Intervention de Philippe Nugues

Réunion du mardi 5 janvier 2021 à 8h30
Commission spéciale chargée d'examiner le projet de loi confortant le respect des principes de la république

Philippe Nugues, avocat et membre de la Grande Loge de France :

Je laisserai au Grand Maître Pierre-Marie Adam le soin de répondre aux questions relatives à l'engagement républicain et à l'instruction.

En tant que juriste, monsieur de Courson, je m'interroge effectivement sur la compatibilité de l'article 21 avec la jurisprudence de la Cour européenne des droits de l'homme (CEDH), qui donne un certain nombre de droits aux familles et qui permet notamment que leurs enfants soient instruits en fonction de leurs convictions religieuses.

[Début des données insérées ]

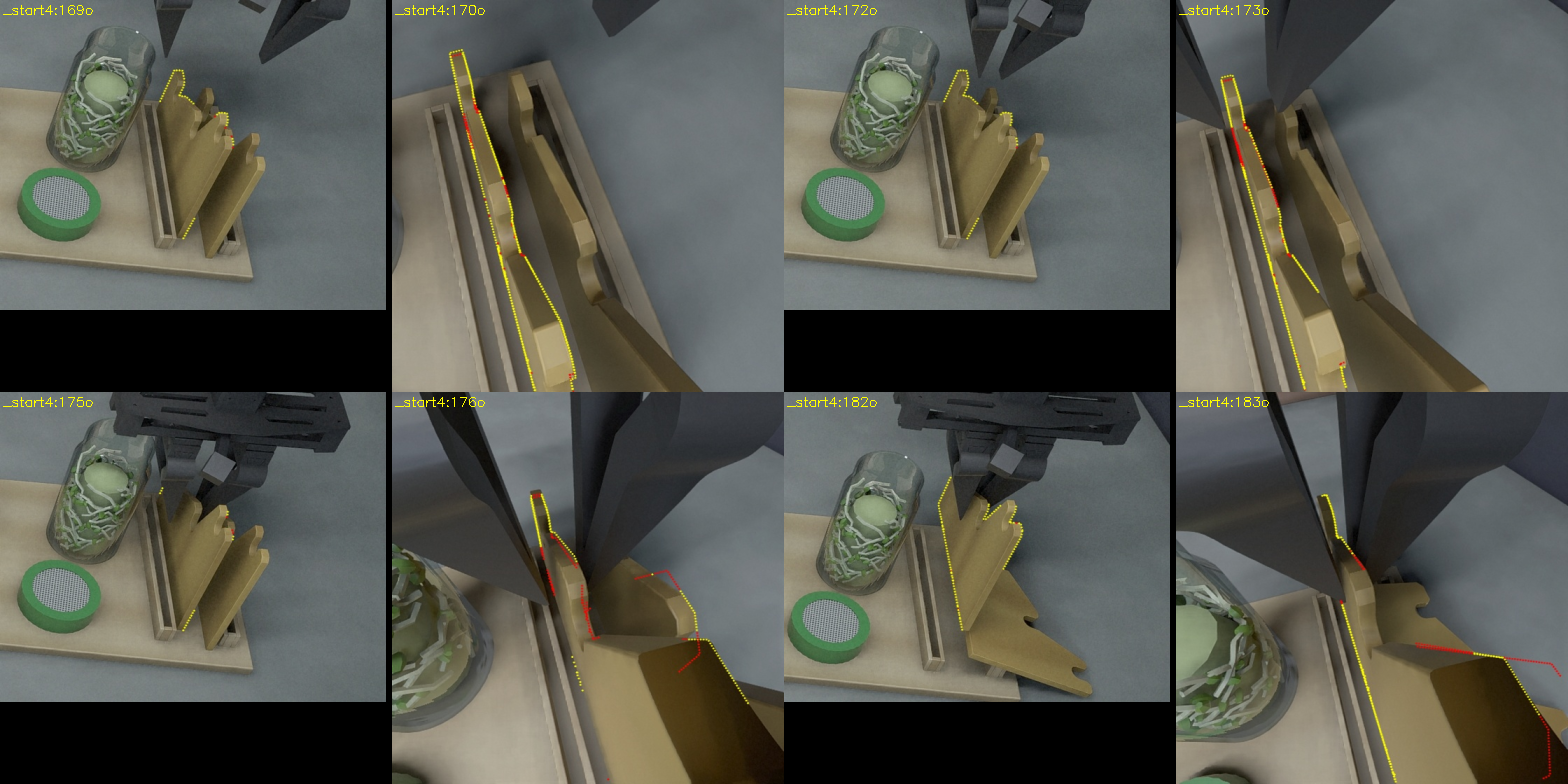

Mon sentiment, c'est qu'il ne faut toucher à cette réalité vieille de plus d'un siècle qu'avec la plus grande prudence. On a coutume de distinguer entre associations cultuelles et associations culturelles. S'agissant des associations cultuelles, il faudrait toujours garder en tête l'avis du Conseil d'État du 24 octobre 1997 sur ce qu'est l'exercice d'un culte : « la célébration de cérémonies organisées en vue de l'accomplissement, par des personnes réunies par une même croyance religieuse, de certains rites ou de certaines pratiques ». Il existe donc une définition jurisprudentielle de ce qu'est une association cultuelle. Ce qui importe, c'est de contrôler tout ce qui entoure ces associations : le culturel, les fonds de dotation et les différents moyens de financement utilisés. Or, sur ces questions, le projet de loi manque parfois de clarté.

Je prendrai deux exemples. L'article 43 interdit à une personne condamnée pour faits de terrorisme de diriger une association cultuelle ; or la logique voudrait que cette disposition soit étendue aux associations culturelles. L'autre exemple concerne les fonds de dotation. Si je veux la liste des dirigeants d'une association de type loi de 1901, je peux aller la demander en préfecture mais je ne peux pas, en tant que citoyen, connaître l'identité des membres d'un fonds de dotation.

Dans un même souci de pragmatisme, il me semblerait utile d'ajouter des dispositions relatives aux personnes qui concourent au service public, notamment dans le domaine de l'éducation. Les agents du service public sont tenus à la neutralité, les usagers font ce qu'ils veulent, mais qu'en est-il de toutes les personnes qui sont dans une situation intermédiaire ? Les délégataires de service public sont soumis, avec ce projet de loi, à davantage d'obligations. Mais quand on concourt au service public de l'éducation, on doit également adhérer à ses principes. La question se pose donc d'un meilleur encadrement de ces personnes.